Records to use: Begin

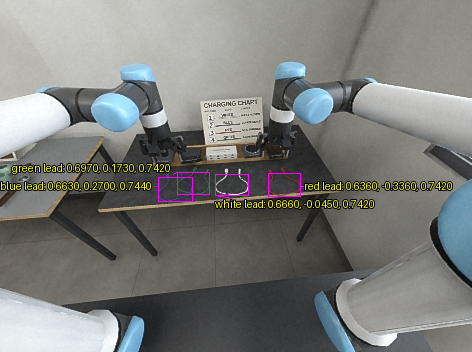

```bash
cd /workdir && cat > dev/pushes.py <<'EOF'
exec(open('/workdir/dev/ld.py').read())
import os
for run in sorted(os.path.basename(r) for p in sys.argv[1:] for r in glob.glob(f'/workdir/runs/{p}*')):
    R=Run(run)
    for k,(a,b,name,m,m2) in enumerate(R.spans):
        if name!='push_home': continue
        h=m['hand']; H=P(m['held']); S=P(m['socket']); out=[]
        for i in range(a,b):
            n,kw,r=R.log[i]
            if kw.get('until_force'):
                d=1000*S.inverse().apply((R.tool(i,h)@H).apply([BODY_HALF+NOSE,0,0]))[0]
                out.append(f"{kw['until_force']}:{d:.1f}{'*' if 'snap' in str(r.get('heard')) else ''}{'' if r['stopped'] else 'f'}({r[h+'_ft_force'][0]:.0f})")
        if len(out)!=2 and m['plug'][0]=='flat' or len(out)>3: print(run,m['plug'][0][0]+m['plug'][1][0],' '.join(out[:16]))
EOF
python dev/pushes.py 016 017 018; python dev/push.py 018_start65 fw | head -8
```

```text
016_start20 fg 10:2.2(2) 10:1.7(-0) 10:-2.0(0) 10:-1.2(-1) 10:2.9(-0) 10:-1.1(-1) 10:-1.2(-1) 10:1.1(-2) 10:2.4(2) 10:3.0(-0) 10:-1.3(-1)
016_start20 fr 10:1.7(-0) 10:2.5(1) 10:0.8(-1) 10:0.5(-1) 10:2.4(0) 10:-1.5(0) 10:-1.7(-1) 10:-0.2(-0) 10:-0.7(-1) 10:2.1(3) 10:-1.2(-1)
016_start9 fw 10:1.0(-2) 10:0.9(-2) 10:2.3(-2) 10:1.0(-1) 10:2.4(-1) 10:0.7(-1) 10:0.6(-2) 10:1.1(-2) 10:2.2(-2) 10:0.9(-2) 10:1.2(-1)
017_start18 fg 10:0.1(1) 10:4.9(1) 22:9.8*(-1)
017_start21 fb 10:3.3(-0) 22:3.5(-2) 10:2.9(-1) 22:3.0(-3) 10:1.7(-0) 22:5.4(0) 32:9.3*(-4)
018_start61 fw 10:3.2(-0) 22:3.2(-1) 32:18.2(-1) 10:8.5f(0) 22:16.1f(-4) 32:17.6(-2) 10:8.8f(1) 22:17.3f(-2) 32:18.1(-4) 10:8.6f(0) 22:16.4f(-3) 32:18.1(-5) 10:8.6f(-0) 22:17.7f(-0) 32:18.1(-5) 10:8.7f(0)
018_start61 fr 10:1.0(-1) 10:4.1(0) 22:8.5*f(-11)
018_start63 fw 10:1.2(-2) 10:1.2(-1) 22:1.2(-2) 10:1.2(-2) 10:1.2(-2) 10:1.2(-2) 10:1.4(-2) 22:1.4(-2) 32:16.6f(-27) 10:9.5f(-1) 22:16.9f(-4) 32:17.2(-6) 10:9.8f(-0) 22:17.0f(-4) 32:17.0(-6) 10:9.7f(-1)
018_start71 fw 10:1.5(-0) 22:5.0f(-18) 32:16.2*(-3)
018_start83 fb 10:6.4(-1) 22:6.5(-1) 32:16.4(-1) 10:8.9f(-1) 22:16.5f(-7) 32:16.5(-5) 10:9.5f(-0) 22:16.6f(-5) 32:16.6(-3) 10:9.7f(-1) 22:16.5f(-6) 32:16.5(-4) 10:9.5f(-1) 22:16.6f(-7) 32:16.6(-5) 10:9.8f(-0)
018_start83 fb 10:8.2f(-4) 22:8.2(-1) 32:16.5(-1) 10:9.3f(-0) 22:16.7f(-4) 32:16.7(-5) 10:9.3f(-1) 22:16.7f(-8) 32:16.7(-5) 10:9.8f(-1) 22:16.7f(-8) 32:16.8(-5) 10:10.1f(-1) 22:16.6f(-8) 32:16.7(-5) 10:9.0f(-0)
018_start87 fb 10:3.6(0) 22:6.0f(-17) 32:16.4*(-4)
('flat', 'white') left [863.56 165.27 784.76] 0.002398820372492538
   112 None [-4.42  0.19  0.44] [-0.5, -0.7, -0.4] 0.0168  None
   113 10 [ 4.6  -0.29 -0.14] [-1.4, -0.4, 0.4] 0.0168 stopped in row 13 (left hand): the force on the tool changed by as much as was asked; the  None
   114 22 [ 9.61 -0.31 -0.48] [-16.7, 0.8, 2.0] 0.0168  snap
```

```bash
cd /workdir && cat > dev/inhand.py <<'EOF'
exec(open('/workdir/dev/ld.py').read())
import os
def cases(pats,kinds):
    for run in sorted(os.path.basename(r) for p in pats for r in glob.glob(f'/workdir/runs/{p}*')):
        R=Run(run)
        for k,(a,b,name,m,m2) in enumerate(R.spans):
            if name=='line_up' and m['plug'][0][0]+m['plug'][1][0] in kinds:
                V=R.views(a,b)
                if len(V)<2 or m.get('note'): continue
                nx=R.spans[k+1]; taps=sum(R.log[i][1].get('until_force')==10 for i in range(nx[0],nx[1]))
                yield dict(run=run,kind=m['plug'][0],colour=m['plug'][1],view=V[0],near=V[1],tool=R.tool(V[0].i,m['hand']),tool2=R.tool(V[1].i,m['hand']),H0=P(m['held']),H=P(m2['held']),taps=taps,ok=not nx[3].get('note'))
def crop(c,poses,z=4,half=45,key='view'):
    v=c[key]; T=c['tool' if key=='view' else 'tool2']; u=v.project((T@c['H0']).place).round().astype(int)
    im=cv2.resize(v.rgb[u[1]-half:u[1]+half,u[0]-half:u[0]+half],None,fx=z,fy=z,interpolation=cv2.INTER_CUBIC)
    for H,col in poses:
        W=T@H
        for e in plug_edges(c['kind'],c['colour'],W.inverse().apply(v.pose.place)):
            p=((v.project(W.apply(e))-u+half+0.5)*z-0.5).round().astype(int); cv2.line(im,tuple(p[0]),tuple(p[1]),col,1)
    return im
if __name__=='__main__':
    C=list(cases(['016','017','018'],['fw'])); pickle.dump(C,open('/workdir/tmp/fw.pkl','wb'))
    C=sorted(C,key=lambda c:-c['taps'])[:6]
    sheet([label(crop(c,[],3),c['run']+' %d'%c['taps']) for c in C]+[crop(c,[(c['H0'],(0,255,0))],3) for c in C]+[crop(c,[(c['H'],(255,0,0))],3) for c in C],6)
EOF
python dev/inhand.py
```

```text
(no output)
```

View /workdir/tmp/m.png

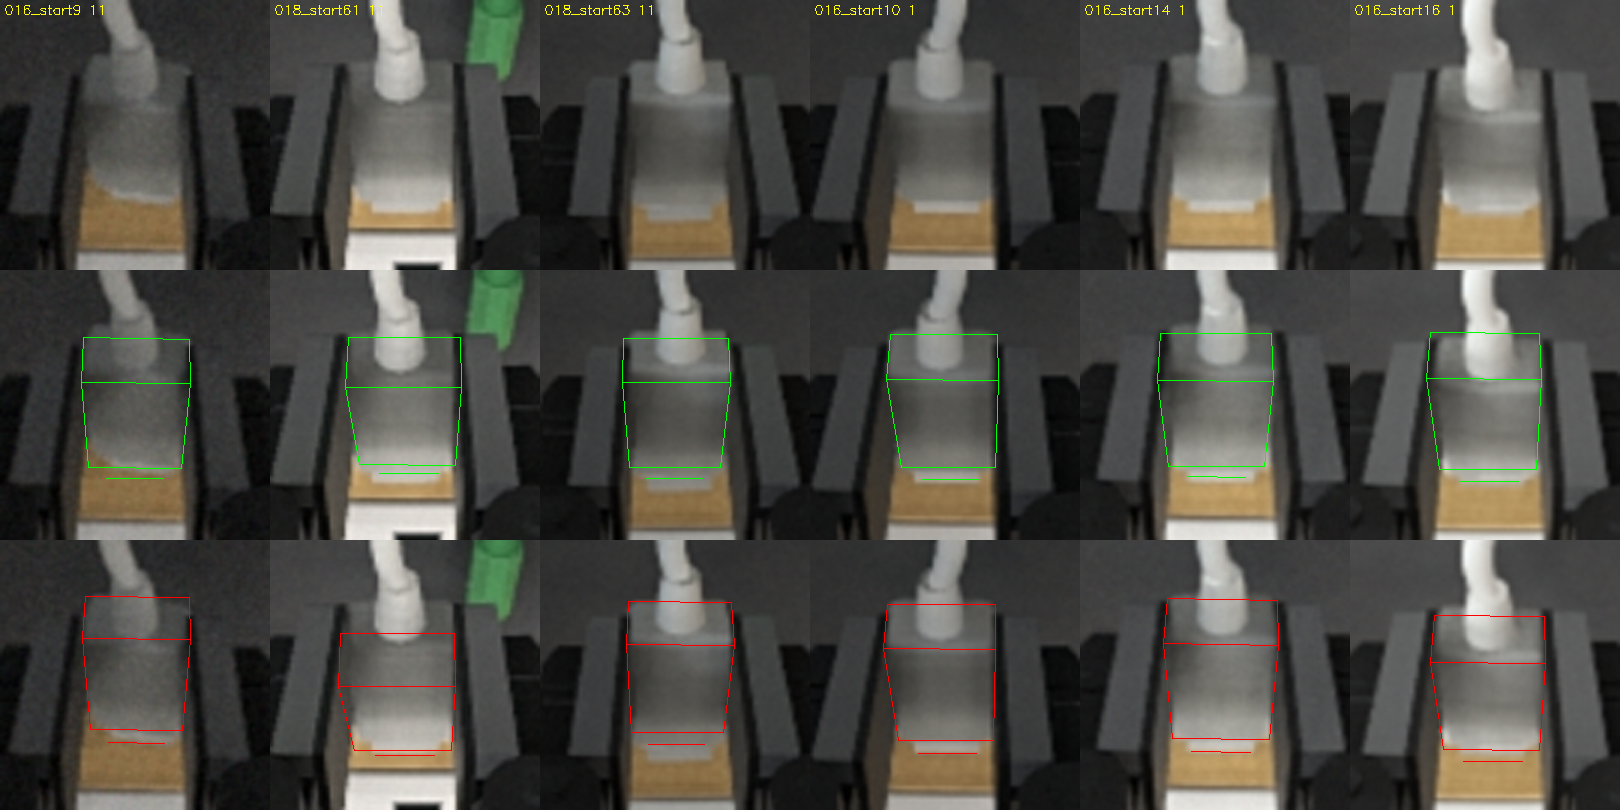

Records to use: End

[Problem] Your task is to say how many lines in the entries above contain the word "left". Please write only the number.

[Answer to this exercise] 2